Miso Broth (Tare + Stock)

Preparation

Pork Belly

1. Prepare Pork

Pat the pork belly dry with paper towels. Season all over with kosher salt and black pepper. Let rest at room temperature for 20 minutes.

2. Sear

Heat neutral oil in a heavy, oven-safe pot or Dutch oven over medium-high heat until shimmering. Add the pork belly, fat side down first, and sear 3–4 minutes per side until deeply browned. Remove pork and set aside.

3. Braise

Lower heat to medium. Add smashed garlic, sliced ginger, and green onions to the pot; sauté 1–2 minutes until fragrant. Return pork to the pot. Pour in soy sauce, mirin, sake and 800 ml water — liquid should come halfway up the pork. Bring to a gentle simmer, cover, and transfer to a 150°C (300°F) oven, or keep on low burner with a lid. Braise for 2½–3 hours until fork-tender, turning the pork halfway through. Alternatively, braise slowly in a slow cooker on low for 6–8 hours.

4. Finish Pork

When tender, remove pork and strain braising liquid into a saucepan. Reduce the braising liquid over medium heat until slightly syrupy (about 10–15 minutes) to concentrate flavors; reserve 60–120 ml as finishing sauce for the ramen.
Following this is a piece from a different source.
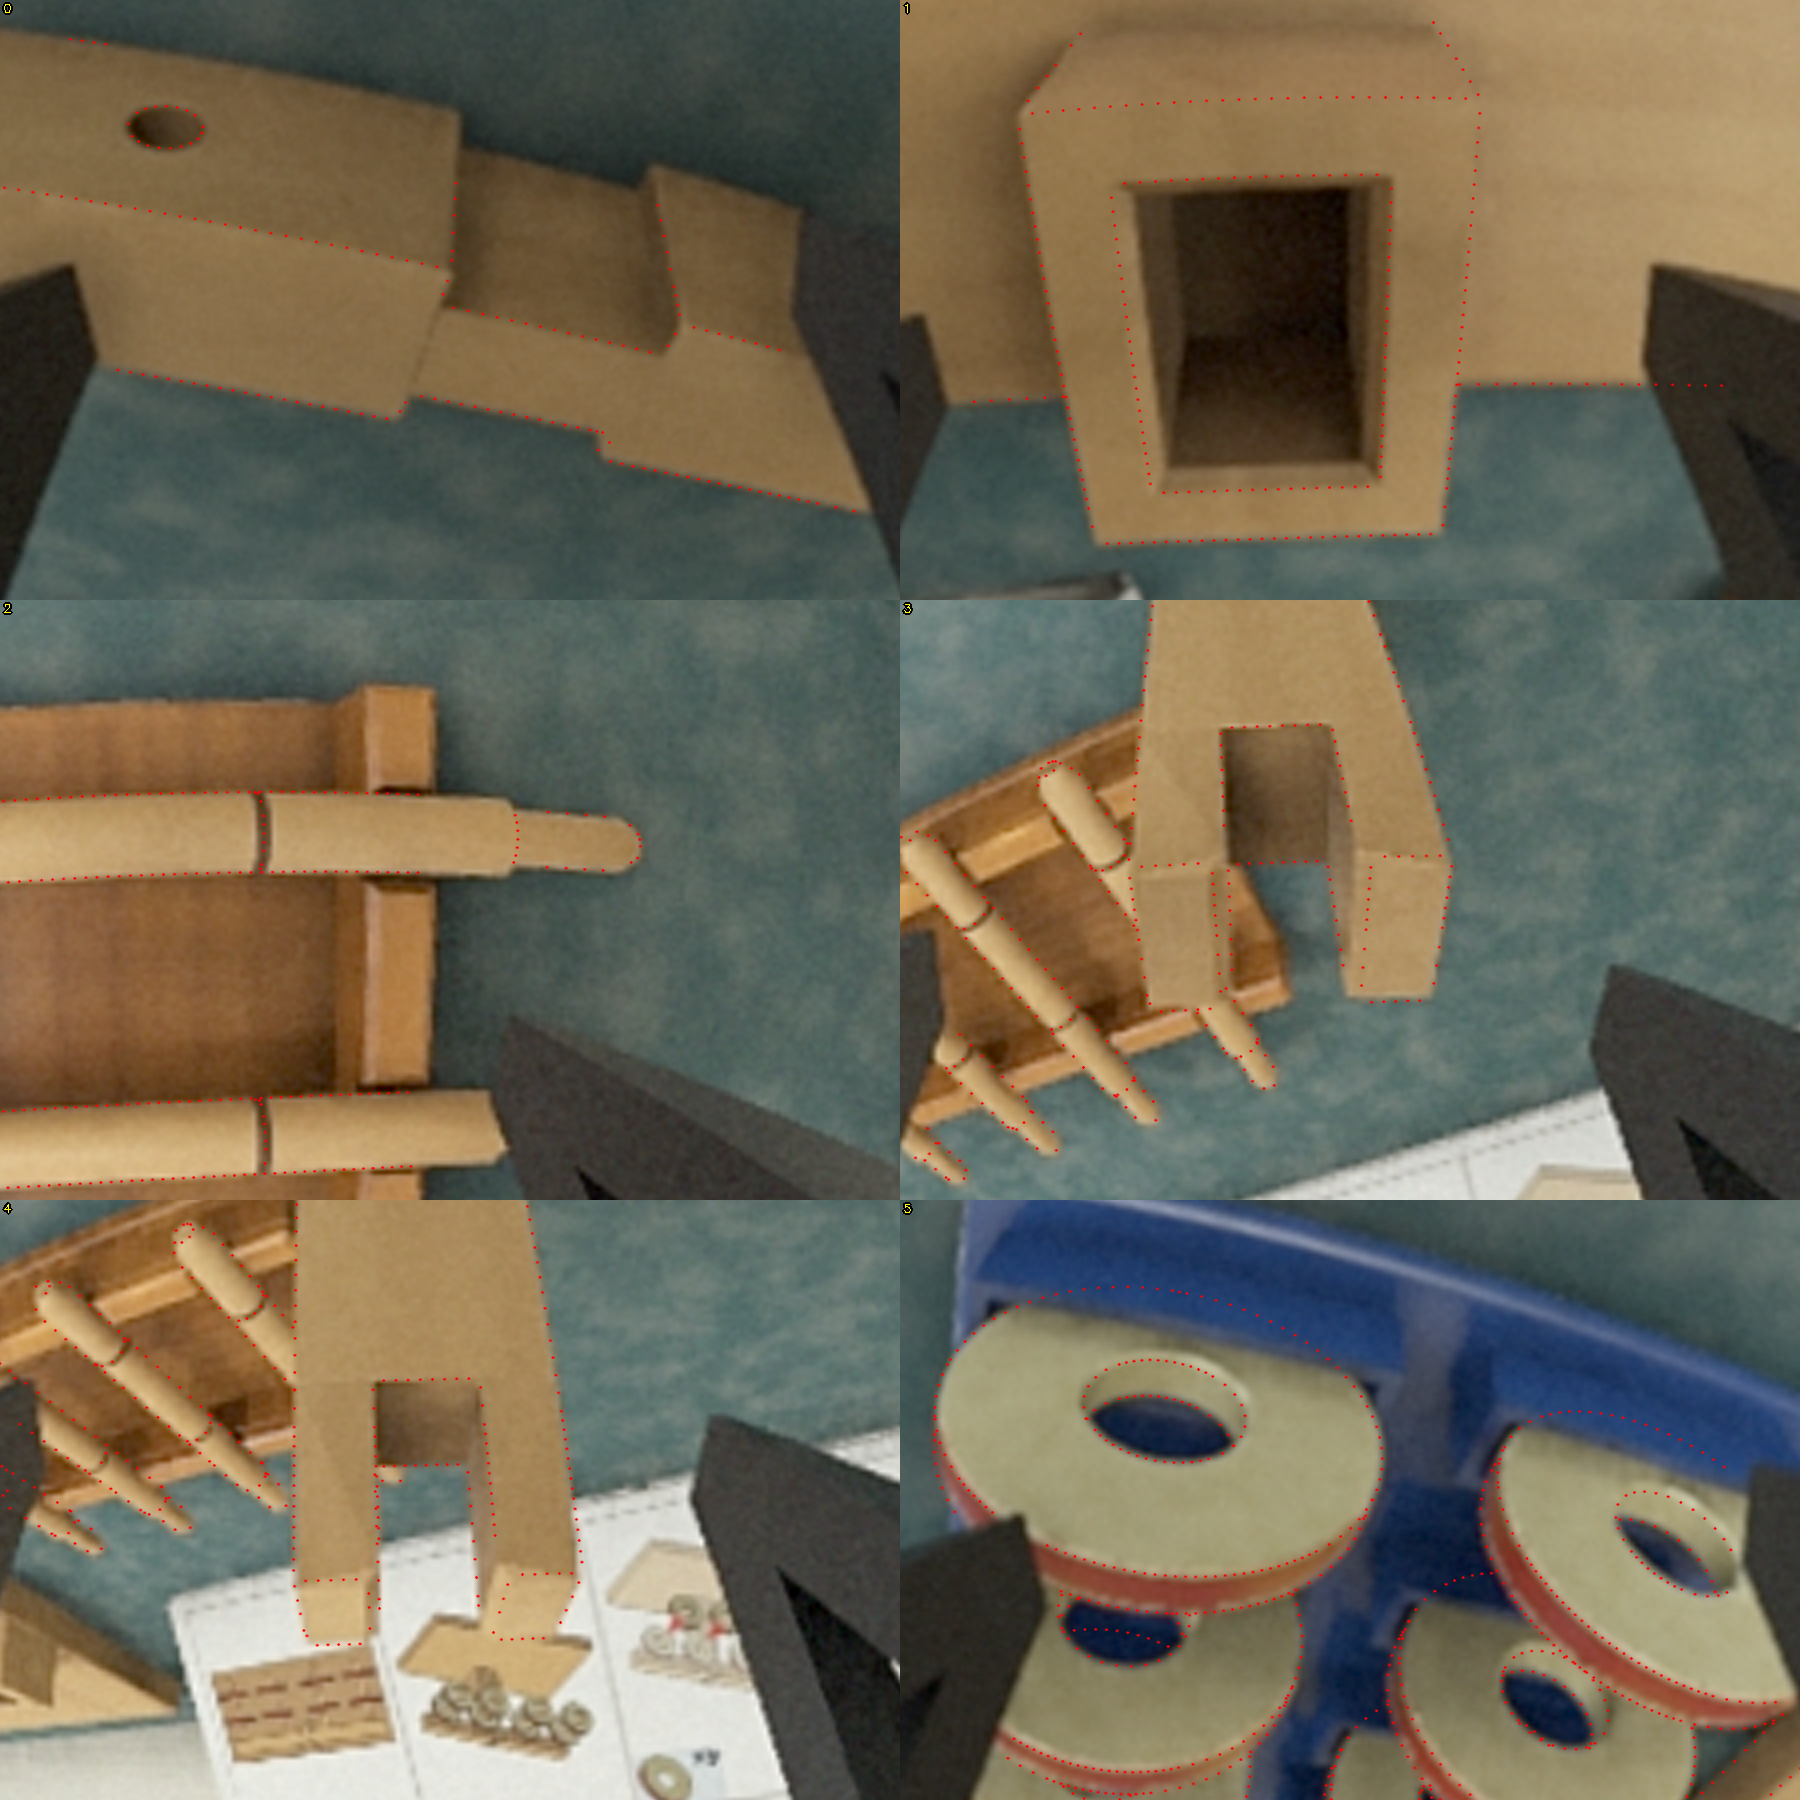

For a charred finish (optional), slice pork into 1/2-inch thick pieces and quickly torch or sear slices in a hot skillet 30–60 seconds per side to caramelize before serving.

Miso Broth (Stock + Tare)

5. Make Stock

Preheat oven to 220°C (425°F). If using bones, roast bones on a sheet pan 25–30 minutes until browned. In a large stockpot, combine roasted bones (or kombu + dried shiitake soaked for 30 minutes), onion, carrot, garlic, ginger and 2 L (2000 ml) water. Bring to a gentle boil, skim any scum, then lower to a simmer. Simmer uncovered 3–4 hours for bones (1 hour for kombu/shiitake), topping up water to keep ingredients submerged. Strain the stock through a fine sieve and discard solids. You should have roughly 1.5–2 L of clear, flavorful stock.

6. Prepare Miso Tare

In a small saucepan, combine white miso and red miso with 120 ml of the hot strained stock to loosen into a smooth paste. Add soy sauce, mirin, sesame oil and sugar; warm gently over low heat just to integrate flavors — do not boil (boiling can make miso taste harsh). Taste and adjust the balance of sweet/salty/umami; set aside. This miso tare will be mixed into individual bowls to preserve fresh miso flavor.

7. Assemble Broth

Heat the strained stock to a gentle simmer. For each serving, place about 2–3 tbs (30–45 ml) of miso tare into the bottom of a ramen bowl, then ladle 480–500 ml of hot stock over the tare and whisk quickly to dissolve — adjust tare quantity per bowl to taste. Keep broth hot until serving.

Noodles & Toppings

8. Soft-Boiled Eggs (Ajitsuke Tamago) - if making

Bring a pot of water to a rolling boil. Gently lower room-temperature eggs and boil 6–6½ minutes for jammy yolks (for large eggs). Immediately transfer to an ice bath for 5 minutes. Peel carefully. Optional marinade: combine 60 ml soy sauce, 60 ml mirin and 60 ml water; submerge peeled eggs in marinade for 4–12 hours in the fridge.

9. Cook Noodles

Bring a large pot of water to a rolling boil. Cook fresh ramen noodles according to package instructions (usually 90 seconds to 2 minutes) until just tender. Drain well and briefly rinse under hot running water to remove excess starch (optional depending on noodle type).

10. Warm Toppings

While noodles cook, reheat braising sauce reserved earlier and warm bamboo shoots, bean sprouts and corn in a small pan or in the microwave so everything served hot.

11. Assemble Bowls

Place the miso-mixed hot broth into each serving bowl as described above. Add cooked noodles (about one serving per bowl). Arrange 2–3 slices of the braised pork belly on top, a halved soft-boiled egg, bamboo shoots, blanched bean sprouts, corn (if using), a sheet of nori tucked at the rim, and scatter sliced green onions and toasted sesame seeds. Drizzle a little reserved braising reduction over the pork for extra gloss and flavor. Add chili oil or rayu if desired.

12. Serve

Serve immediately while broth and toppings are hot. Provide extra tare, chili oil and soy sauce at the table for adjustments. Leftover broth and pork store separately in the refrigerator up to 3 days (pork belly will keep longer if refrigerated in its braising liquid).